Уезжая из Шахматова, Борис оставил Любови Дмитриевне письмо, в котором признавался в глубокой любви. Любовь Дмитриевна не поленилась ответить: «Я рада, Борис, что Вы меня любите; когда читала Ваше письмо, было так тепло и серьезно. Любите меня – это хорошо; это одно я могу Вам сказать теперь… Я не покину Вас, часто буду думать о Вас и призывать для Вас всей моей силой тихие закаты. Я Вас не забываю и очень хочу, как и все мы, чтобы Вы приехали этой осенью в Петербург».
Борис приехал. Он назначил свидание Блоку и его жене в знаменитом ресторане Палкина. Сидел и ждал, сам не зная чего.

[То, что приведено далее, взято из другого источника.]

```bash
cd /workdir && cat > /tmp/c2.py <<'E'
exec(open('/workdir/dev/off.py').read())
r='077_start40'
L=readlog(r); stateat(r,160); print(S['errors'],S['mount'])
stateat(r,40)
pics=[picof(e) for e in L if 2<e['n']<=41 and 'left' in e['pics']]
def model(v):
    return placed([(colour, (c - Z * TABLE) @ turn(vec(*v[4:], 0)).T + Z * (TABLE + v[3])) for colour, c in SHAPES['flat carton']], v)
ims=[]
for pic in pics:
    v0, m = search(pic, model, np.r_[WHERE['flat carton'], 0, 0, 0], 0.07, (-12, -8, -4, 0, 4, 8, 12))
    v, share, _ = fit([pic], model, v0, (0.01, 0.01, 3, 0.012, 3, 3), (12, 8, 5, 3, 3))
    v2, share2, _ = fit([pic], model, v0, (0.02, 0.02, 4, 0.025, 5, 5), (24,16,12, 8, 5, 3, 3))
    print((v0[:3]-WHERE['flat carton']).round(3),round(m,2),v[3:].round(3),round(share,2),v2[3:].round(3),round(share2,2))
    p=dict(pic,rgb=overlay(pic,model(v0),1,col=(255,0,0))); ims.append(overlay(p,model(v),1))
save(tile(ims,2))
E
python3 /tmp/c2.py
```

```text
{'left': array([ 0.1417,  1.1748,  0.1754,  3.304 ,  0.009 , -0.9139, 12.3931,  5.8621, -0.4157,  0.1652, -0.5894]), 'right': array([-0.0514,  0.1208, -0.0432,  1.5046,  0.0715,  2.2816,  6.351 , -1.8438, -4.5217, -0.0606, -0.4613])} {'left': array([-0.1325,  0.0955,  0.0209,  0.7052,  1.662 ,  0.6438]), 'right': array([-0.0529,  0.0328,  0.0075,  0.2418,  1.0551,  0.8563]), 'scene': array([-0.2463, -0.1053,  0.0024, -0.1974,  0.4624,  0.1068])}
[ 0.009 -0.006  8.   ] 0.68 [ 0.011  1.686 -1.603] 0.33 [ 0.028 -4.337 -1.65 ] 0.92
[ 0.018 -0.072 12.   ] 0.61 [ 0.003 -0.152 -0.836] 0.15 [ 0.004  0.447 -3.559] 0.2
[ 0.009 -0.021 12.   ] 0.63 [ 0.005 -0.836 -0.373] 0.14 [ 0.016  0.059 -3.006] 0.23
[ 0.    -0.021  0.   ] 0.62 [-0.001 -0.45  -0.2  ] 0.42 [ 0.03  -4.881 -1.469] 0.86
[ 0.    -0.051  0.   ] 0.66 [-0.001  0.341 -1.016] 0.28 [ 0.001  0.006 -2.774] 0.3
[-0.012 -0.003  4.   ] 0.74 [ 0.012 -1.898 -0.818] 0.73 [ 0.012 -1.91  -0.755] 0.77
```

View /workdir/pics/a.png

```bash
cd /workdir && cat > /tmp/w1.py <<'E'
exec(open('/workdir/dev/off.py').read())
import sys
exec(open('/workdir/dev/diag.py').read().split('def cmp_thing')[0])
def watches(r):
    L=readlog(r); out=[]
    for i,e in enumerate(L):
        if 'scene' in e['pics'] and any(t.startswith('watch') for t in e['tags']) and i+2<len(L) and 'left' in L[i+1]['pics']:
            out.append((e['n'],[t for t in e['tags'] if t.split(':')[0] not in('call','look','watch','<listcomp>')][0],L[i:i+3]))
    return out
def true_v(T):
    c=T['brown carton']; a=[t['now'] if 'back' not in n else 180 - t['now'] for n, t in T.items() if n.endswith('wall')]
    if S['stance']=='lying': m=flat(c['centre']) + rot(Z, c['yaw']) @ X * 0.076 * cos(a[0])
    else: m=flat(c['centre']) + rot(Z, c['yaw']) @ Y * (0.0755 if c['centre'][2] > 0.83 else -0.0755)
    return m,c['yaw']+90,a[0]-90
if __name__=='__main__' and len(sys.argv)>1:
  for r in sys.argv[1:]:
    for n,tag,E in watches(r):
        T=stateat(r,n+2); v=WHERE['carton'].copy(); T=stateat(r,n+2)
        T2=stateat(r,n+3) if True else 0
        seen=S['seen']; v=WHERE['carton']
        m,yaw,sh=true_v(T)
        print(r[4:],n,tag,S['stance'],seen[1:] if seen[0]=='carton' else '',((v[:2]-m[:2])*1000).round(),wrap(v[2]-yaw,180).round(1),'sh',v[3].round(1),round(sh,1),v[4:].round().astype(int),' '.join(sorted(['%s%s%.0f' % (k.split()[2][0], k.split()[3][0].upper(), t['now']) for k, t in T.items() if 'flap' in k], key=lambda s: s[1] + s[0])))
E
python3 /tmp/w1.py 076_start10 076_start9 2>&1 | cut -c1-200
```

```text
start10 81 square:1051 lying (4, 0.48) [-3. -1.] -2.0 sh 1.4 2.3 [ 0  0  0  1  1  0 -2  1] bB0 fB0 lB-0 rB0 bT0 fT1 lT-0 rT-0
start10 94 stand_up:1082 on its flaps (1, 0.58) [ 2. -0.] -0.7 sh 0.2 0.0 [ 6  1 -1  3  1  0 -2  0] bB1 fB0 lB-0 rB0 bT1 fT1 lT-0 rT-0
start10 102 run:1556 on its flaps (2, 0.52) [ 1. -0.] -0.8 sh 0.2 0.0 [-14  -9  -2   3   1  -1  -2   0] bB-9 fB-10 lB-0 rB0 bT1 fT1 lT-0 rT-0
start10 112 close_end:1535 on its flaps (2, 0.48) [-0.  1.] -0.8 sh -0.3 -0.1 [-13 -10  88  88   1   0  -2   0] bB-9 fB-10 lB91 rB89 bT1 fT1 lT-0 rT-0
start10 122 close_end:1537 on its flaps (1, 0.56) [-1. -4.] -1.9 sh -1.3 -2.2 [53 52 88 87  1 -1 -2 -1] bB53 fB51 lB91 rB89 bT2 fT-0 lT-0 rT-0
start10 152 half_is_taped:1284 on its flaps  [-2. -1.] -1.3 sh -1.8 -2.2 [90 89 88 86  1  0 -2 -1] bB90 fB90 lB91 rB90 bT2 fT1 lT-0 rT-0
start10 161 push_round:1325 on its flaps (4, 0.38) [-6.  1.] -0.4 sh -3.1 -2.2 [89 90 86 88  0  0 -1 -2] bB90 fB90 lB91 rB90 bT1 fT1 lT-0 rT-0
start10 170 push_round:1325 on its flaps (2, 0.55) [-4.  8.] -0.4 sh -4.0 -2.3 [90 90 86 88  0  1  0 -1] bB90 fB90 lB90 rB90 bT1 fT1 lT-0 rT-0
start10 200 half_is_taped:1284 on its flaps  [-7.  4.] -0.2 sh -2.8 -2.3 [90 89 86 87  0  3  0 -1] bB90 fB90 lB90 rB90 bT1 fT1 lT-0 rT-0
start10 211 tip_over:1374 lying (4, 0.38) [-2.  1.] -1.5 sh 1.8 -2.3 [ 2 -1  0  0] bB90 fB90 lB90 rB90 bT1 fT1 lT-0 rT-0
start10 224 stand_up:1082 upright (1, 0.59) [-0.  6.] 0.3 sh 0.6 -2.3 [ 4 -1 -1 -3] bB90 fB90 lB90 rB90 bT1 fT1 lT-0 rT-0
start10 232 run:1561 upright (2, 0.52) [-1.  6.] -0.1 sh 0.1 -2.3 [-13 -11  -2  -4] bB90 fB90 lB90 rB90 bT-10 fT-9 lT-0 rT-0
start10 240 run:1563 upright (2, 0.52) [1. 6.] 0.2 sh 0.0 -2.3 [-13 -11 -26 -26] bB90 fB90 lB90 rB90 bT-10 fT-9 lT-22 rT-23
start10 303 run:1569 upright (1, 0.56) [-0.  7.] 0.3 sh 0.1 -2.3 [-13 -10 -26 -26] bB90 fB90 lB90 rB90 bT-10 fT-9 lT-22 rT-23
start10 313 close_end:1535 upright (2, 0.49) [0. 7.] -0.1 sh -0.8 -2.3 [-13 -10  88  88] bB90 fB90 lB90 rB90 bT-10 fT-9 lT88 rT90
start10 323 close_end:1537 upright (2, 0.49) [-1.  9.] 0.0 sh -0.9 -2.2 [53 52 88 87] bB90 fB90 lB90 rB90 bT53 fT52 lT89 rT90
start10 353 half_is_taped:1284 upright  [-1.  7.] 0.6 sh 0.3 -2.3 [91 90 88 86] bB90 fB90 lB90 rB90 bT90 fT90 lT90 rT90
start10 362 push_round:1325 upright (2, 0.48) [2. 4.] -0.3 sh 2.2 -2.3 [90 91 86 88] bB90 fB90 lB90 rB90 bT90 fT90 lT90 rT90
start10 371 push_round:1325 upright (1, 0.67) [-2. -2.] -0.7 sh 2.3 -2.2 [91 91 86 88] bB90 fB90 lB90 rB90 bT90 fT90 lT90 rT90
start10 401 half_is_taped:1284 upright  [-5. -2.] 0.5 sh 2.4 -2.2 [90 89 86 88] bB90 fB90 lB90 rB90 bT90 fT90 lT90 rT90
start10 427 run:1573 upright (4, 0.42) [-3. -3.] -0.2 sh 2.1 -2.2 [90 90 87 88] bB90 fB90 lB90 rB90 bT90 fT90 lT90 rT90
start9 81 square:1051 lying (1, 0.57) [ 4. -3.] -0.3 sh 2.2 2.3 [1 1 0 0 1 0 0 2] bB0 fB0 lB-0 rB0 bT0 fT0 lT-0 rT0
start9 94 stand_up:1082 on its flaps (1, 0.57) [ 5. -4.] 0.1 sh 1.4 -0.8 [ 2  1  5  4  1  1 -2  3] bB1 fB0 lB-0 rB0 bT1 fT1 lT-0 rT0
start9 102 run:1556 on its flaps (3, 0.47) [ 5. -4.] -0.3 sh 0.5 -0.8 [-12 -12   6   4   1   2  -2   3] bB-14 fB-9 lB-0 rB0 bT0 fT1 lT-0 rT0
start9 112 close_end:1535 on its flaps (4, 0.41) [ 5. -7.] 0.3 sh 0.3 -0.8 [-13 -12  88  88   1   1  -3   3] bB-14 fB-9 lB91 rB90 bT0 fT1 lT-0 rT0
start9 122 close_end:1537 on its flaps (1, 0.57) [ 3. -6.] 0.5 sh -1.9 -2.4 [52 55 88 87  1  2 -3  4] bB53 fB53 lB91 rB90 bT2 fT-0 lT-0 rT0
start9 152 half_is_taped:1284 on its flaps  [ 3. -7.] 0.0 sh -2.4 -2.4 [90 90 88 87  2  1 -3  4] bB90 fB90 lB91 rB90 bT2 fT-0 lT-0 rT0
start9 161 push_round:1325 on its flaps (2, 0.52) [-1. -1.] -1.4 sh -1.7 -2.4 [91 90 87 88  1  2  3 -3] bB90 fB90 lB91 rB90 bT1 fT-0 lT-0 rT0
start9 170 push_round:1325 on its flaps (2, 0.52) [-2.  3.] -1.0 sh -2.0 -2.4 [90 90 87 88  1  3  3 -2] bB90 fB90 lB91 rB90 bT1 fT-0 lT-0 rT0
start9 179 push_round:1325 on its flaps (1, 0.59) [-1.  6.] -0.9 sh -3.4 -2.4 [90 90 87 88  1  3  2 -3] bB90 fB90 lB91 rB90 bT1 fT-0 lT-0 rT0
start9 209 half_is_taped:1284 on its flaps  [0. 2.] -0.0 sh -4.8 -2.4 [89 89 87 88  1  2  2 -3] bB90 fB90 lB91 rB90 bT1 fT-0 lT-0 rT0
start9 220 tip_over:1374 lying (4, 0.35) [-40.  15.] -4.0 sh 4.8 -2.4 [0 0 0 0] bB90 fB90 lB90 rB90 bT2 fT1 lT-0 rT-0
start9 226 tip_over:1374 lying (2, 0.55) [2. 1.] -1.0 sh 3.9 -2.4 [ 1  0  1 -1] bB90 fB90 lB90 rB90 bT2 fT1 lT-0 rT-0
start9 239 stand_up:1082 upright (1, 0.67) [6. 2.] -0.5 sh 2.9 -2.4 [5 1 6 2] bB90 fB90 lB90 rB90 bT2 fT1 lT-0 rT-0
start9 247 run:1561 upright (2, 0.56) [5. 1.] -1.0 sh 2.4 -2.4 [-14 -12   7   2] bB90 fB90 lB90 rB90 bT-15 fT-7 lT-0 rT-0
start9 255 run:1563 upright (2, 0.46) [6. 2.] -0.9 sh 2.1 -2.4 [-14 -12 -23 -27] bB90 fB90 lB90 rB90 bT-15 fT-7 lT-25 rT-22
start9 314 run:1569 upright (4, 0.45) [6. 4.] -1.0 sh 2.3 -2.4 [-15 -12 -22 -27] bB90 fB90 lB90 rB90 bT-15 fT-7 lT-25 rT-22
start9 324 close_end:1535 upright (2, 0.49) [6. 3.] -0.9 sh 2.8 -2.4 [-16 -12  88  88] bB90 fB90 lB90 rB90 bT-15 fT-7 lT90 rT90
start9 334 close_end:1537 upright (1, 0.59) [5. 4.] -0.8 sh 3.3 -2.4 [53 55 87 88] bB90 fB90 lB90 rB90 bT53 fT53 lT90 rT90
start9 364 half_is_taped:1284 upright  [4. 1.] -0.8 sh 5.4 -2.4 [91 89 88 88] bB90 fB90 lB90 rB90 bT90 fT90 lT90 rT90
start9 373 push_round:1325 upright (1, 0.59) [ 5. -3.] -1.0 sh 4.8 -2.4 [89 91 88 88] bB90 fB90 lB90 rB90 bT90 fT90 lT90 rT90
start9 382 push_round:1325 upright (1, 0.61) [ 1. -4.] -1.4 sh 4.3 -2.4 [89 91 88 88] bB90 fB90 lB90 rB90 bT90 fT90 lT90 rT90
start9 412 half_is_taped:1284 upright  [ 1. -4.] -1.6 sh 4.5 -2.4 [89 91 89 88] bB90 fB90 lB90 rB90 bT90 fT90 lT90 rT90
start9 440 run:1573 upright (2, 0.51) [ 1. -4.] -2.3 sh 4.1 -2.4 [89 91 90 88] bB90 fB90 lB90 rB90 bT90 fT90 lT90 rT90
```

Изысканная, немного изломанная поэтесса Зинаида Гиппиус накануне прислала Бугаеву записку: «Боря, любите Любу. Будьте смелее!» Дмитрий Мережковский говорит жене, чуть вытягивая губы: – Зина, ну зачем ты так? Что у тебя за страсть к чужим любовным интригам! И почему ты против Блока? Может, у тебя затаенная ревность к одаренному поэту? – Не говори чепухи. – Но ведь ты же их ссоришь. Они еще убьют друг друга… – Не убьют. А убьют – это же вечная слава для поэта. Лучшей доли не придумаешь. Это на века. – Как ты цинична, дорогая. – Дмитрий, при чем здесь цинизм? Не об искусстве ли мы ведем речь? Где ты видел великую поэзию без великой смерти? – А вот видел. Пожалуйста. Скажем, Гете. Только не путай его с Вертером. – Гете? Ну, великий. Но при этом немножко филистер. Умер в своей постели. Умереть молодым, да еще на дуэли – это не для него. Слишком аккуратен, осторожен. – Уж ладно тебе. Нашла осторожного! – А ты помнишь, как они с Бетховеном встретили на прогулке короля с королевой и их свиту? Бетховен сказал: не будем кланяться, еще неизвестно, кто более велик – мы или они. И гордо прошел сквозь толпу придворных, слегка коснувшись шляпы. Я считаю, это – поступок. А вот Гете, великий Гете, остановился на краю аллеи, снял цилиндр и низко склонился, будто лакей. – Ну что ж, один бунтарь, второй – за порядок. В великом искусстве есть то и то. – Ах, ты так это понимаешь? Так ты за бунт? – Нет. Я скорее за порядок. А бунт нас всех сметет… – Это правда. Сметет. Я тоже это чувствую. От Бетховена к Шопену. Революционный этюд. Потом к Мусоргскому. Это уже грозный провал. А дальше взрыв. – Страшно. Но похоже на правду. – Но кто помнит этого несчастного короля? Как хоть его звали? А Бетховена помнят все. – Но ведь и Гете все помнят. – Да, это так. Спорить не буду.